In the book of Genesis we read that God made man in His likeness, indispensable as His reflection. And as reflection, man has everything that God has. Since reflection implies immediate expression, man has health, abundance, joy, dominion. In her book Unity of Good, Mrs. Eddy writes: "There are not two realities of being, two opposite states of existence. One should appear real to us, and the other unreal, or we lose the Science of being" (p. 49). There are not two realities: sinning, diseased man and spiritual man; there is but one creation: perfect God, Spirit, and spiritual, perfect man. This is the true identity of each of us.
If we consent to the belief that we lack something someone else has or that someone has deprived us of something we deserve, we make ourselves vulnerable to all kinds of inharmony. Instead, we should bring the divine Principle, Love, to every situation—whether it is a family disagreement or a stalemate between two sides in a business or community dispute or on a global scale.
To each of these scenarios we can bring the understanding that God is our true Parent. All the world is included in God's family; each one is needed to fill his or her proper place. Each one has access to all good.
"Change must come in our own thought first."
Shortly after we came home from our visit to England, I had an opportunity to put this new view of the parable of the prodigal son into use. A situation in our country required prayer—the acknowledgment of God's love for everyone. A strike involving a large company and its union workers seemed at an impasse. There appeared to be irreconcilable demands for benefits on one side, demands for cutting costs on the other.
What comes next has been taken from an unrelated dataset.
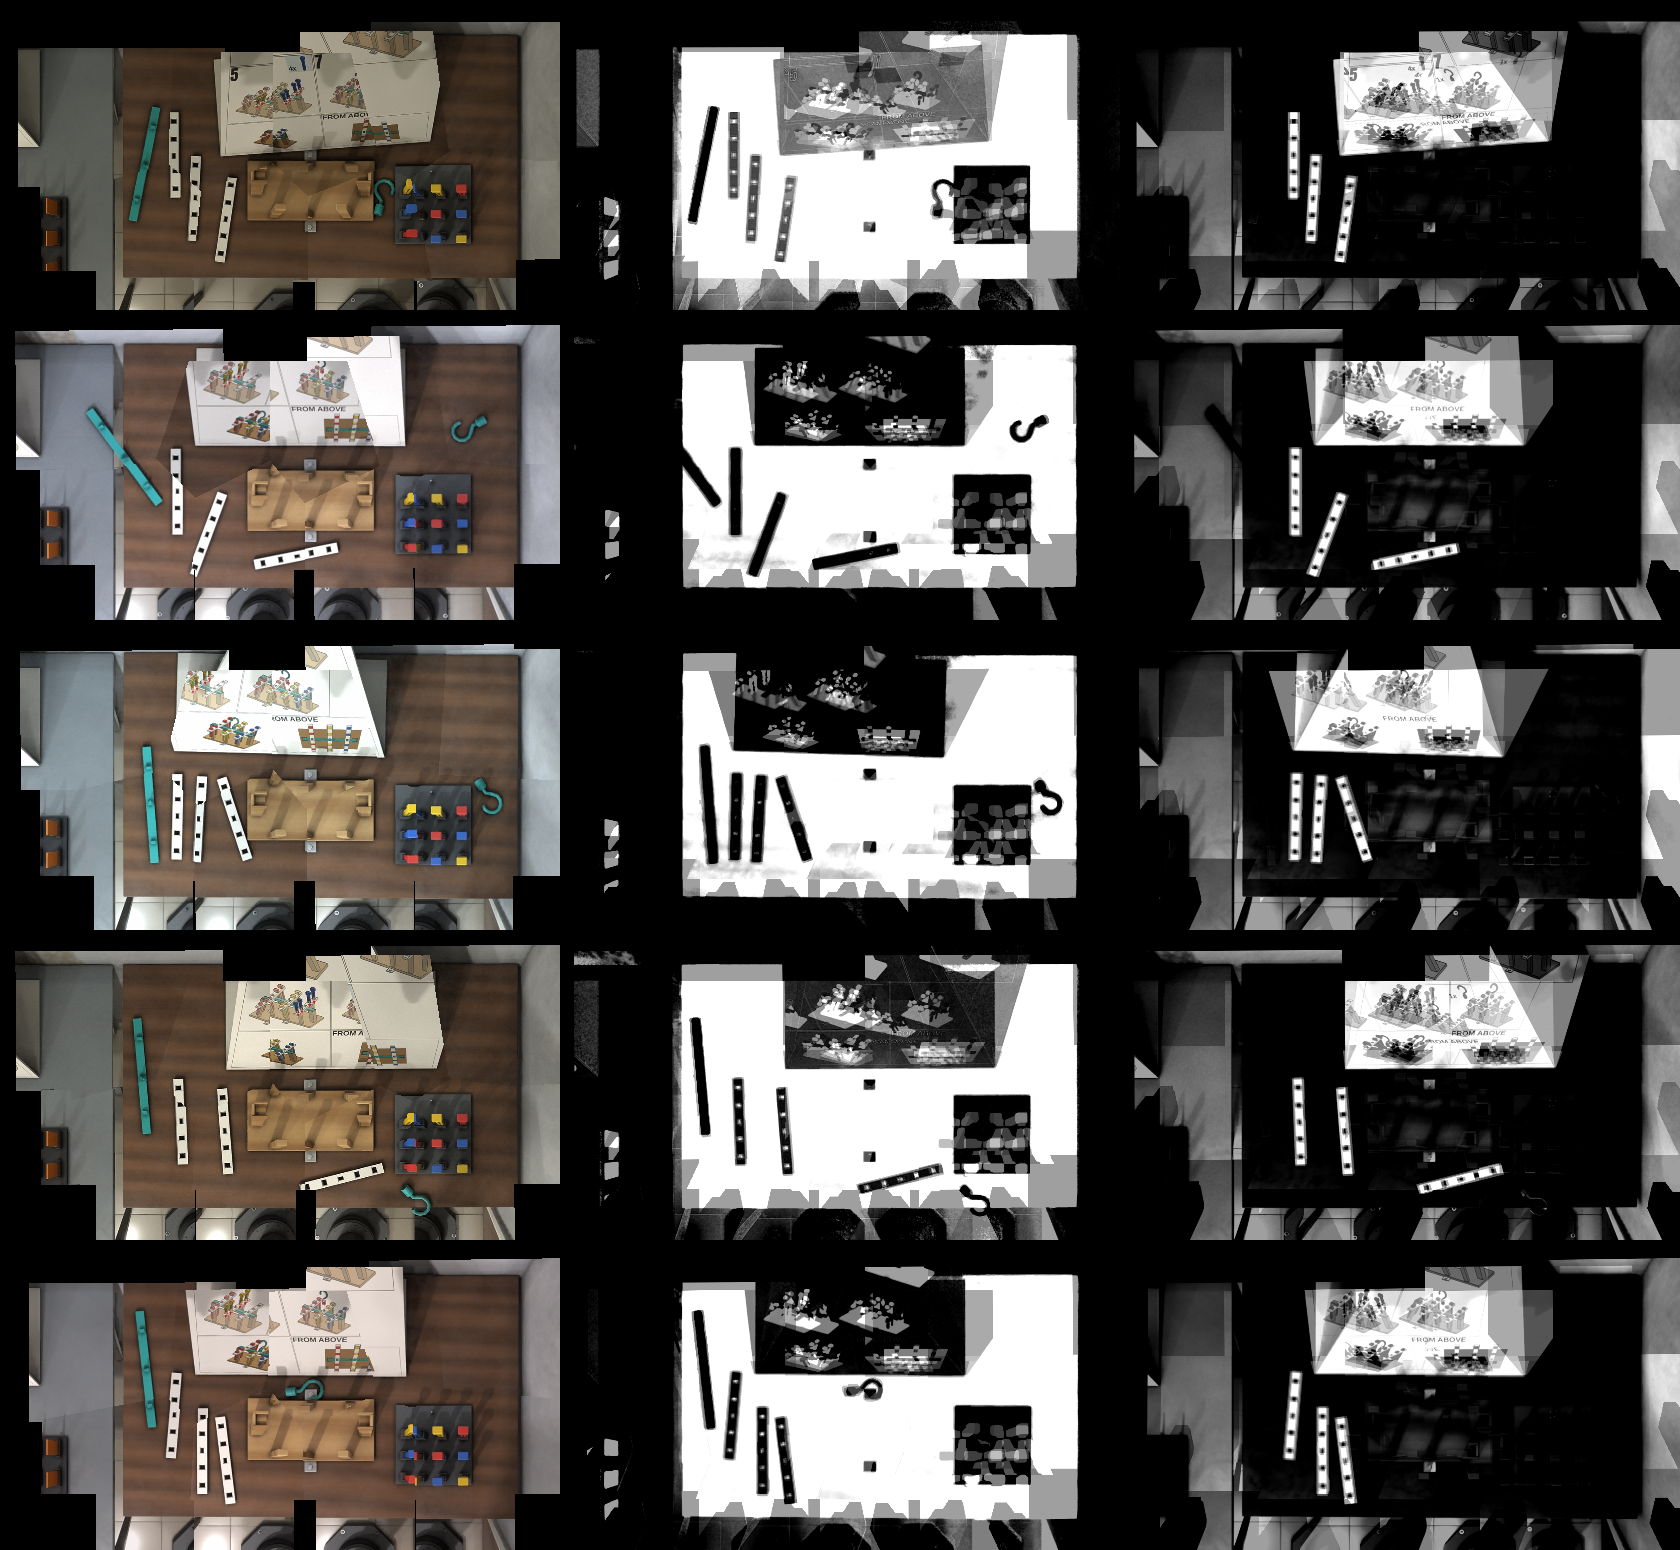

Like many other people, I started to pray. I tried to approach the situation without condemnation or criticism. I felt compassionate love for all of God's ideas. I understood each individual to be God's idea, honest and industrious; God's creation cannot be tempted to be devious or selfish.
Everything I read in the weekly Bible Lesson in the Christian Science Quarterly and in the Christian Science periodicals that week pointed to oneness, not divisiveness. With this abundance of spiritual ideas, I could see that feeling God's love as the one reality could be applied to other problems: beneath-the-surface resentment in a marriage, indignation at racial injustice, the belief of warring cells in the physical body. One infinite God is the unifying power, is the only power.
I don't feel that I settled the strike—some people felt it wasn't resolved satisfactorily—but in my prayers I used what I was discovering about the oneness of God, and that helped me.
Change must come in our own thought first. We all have said, "If only he would change." Or "It's her fault." But the operating reality of our world is our thinking. So it should be good. It should be so filled with Godlike qualities that no hint of separation from God in our consciousness can possibly occur.
Whether it is a belief of a tormented body, a family squabble, or a war halfway across the world, we can view the situation from a higher altitude. How does God see us, see our friends, or see the world situation? With justice, mercy, lovingkindness, health, holiness, abundance. These are the gifts our heavenly Father gives to each of His children in need, so not one of us is lacking or hurt or angry.
"Son, thou art ever with me, and all that I have is thine" is God's message to all His children.